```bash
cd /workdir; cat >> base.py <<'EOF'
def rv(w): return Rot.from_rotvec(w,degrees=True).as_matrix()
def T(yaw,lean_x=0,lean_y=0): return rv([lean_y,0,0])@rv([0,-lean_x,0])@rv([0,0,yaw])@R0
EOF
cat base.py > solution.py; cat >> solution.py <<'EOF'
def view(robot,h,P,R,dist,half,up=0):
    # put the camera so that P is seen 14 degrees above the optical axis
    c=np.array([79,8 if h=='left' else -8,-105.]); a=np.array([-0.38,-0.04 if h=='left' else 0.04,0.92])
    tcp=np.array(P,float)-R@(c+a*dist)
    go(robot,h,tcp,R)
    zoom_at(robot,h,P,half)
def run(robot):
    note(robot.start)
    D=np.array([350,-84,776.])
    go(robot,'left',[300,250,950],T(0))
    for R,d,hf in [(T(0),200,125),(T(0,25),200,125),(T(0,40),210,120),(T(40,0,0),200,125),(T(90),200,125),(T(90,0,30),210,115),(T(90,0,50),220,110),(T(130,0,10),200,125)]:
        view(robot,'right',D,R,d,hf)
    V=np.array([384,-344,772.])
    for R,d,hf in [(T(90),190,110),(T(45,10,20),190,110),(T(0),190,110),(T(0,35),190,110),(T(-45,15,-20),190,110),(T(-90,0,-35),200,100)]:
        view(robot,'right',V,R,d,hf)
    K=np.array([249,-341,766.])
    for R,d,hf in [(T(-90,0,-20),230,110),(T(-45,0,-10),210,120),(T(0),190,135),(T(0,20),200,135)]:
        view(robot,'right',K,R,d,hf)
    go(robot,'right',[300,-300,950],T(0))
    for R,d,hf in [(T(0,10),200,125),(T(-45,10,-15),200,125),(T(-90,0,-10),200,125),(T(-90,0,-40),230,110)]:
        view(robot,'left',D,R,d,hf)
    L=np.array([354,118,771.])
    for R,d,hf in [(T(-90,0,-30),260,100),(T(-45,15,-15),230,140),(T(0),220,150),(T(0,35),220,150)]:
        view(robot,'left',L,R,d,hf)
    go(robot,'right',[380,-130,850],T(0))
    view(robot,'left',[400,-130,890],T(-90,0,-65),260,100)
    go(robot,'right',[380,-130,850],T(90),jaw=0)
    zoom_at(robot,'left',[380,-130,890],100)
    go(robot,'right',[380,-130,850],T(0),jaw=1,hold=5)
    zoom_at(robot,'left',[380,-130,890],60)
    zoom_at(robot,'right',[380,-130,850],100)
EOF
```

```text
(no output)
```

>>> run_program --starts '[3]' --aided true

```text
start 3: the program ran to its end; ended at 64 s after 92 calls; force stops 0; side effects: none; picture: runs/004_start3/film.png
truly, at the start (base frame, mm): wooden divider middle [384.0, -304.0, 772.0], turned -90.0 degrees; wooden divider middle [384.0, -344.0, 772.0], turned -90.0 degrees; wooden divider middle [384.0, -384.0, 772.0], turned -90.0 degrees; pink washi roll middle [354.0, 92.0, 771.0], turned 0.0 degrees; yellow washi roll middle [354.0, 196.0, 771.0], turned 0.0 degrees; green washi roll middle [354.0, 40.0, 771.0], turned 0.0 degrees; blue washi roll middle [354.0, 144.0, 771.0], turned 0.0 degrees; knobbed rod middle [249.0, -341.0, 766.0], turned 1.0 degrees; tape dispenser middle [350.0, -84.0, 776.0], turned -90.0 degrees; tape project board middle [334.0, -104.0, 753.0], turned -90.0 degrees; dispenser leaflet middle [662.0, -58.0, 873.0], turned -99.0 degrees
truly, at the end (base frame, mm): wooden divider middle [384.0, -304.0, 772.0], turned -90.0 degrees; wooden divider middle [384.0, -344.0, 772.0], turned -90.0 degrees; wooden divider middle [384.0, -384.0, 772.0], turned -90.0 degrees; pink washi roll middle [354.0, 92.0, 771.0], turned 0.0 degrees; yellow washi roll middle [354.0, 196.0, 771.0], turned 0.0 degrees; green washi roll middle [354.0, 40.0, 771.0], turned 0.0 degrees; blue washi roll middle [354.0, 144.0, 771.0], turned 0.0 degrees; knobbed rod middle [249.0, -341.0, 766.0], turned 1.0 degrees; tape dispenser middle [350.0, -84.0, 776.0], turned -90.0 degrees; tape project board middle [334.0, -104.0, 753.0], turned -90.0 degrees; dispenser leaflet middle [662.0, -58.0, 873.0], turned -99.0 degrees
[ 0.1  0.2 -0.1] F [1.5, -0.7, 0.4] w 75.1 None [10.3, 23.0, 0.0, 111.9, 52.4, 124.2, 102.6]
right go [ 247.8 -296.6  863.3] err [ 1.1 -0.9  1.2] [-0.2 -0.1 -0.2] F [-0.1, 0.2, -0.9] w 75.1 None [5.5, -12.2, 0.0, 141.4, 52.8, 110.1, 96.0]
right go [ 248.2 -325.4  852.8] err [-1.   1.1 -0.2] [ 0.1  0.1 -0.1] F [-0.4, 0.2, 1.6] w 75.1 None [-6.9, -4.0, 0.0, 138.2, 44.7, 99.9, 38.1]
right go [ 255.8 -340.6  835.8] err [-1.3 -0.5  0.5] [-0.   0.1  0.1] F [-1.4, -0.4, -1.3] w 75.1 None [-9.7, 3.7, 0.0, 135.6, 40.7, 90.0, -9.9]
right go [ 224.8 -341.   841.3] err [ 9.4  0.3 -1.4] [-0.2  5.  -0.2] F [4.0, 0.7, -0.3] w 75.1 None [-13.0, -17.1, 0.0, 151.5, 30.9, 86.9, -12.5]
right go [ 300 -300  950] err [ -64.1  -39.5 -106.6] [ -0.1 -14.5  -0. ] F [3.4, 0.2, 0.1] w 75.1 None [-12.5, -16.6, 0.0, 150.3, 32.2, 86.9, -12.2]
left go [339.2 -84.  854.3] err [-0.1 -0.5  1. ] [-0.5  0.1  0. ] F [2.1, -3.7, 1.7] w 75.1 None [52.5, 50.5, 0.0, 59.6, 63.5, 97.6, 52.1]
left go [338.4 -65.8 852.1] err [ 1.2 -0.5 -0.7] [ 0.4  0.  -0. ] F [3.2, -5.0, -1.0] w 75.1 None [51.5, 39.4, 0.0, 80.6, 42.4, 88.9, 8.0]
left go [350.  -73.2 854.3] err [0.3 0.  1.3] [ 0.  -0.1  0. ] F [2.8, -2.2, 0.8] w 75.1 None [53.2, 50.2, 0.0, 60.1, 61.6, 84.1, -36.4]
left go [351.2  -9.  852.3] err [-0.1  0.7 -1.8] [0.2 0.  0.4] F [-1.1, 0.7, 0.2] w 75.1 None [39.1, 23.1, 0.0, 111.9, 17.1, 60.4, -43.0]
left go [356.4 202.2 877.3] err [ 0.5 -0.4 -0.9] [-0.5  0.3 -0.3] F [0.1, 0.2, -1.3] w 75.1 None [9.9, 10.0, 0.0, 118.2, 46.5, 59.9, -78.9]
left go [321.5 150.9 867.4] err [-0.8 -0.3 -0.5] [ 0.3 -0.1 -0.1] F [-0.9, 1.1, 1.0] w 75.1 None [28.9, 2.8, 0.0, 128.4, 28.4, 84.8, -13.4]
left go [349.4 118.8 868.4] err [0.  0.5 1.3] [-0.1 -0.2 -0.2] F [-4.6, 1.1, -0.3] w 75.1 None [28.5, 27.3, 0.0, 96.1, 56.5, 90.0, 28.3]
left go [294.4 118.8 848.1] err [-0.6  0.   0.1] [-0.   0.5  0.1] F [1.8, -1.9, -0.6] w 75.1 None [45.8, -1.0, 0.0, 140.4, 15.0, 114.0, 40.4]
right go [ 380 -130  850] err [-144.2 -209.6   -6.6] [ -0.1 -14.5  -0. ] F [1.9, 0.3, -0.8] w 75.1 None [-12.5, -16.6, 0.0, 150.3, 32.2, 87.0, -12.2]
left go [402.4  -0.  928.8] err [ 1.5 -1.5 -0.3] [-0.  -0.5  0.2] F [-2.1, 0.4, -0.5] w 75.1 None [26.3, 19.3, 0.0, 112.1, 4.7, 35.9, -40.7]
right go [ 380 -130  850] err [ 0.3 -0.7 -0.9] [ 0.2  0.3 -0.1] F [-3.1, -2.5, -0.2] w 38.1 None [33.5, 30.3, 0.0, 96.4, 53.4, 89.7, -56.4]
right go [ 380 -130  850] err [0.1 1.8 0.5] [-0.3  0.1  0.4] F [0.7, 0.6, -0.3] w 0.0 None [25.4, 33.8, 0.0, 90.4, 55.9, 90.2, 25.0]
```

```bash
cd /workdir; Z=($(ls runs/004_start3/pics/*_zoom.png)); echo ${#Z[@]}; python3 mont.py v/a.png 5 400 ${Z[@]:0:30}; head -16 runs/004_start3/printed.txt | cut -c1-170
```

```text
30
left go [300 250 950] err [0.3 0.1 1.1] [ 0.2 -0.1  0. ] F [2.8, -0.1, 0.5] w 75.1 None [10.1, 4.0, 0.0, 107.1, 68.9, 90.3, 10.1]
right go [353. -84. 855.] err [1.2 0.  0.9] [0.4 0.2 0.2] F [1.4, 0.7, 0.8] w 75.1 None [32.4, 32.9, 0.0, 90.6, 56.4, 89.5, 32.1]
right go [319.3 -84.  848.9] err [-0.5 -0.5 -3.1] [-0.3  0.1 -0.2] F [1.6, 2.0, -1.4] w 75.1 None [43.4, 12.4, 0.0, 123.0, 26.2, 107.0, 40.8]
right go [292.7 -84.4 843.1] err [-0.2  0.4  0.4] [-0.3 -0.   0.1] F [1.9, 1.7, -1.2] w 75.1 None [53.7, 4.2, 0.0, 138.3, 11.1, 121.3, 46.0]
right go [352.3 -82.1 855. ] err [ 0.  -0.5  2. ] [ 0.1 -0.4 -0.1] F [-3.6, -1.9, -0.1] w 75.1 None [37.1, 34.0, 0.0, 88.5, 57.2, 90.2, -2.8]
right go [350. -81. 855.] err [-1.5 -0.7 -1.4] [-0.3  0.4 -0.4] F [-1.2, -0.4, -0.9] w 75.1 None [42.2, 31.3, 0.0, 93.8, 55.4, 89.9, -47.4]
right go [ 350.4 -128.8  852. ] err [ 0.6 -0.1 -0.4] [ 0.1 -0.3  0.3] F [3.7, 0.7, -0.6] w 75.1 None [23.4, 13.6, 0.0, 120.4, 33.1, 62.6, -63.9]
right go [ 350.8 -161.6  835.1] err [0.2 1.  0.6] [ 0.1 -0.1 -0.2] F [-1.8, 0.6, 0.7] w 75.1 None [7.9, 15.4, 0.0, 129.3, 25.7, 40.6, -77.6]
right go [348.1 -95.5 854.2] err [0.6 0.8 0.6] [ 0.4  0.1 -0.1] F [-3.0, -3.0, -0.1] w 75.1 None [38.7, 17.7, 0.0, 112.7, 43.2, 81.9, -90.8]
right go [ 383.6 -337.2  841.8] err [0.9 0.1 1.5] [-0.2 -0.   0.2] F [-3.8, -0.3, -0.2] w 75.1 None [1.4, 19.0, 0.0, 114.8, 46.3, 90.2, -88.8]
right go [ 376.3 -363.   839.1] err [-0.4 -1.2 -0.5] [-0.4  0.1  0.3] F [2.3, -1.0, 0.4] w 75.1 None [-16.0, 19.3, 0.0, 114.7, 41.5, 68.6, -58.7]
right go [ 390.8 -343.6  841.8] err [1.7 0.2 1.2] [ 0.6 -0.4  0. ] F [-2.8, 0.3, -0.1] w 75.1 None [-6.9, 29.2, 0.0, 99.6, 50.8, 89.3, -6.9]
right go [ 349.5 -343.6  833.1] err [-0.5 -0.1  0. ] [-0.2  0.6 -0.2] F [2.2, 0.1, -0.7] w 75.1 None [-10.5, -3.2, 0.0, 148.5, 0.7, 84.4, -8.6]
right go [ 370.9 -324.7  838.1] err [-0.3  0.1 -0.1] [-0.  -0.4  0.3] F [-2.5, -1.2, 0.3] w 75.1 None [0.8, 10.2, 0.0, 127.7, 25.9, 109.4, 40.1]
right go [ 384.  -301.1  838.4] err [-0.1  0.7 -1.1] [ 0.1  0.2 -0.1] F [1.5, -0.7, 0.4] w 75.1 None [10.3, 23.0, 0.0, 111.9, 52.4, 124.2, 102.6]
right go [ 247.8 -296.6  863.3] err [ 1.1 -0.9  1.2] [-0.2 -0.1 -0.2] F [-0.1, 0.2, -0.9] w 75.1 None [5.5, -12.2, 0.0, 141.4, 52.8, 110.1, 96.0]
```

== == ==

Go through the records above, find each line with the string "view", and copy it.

def view(robot,h,P,R,dist,half,up=0):
        view(robot,'right',D,R,d,hf)
        view(robot,'right',V,R,d,hf)
        view(robot,'right',K,R,d,hf)
        view(robot,'left',D,R,d,hf)
        view(robot,'left',L,R,d,hf)
    view(robot,'left',[400,-130,890],T(-90,0,-65),260,100)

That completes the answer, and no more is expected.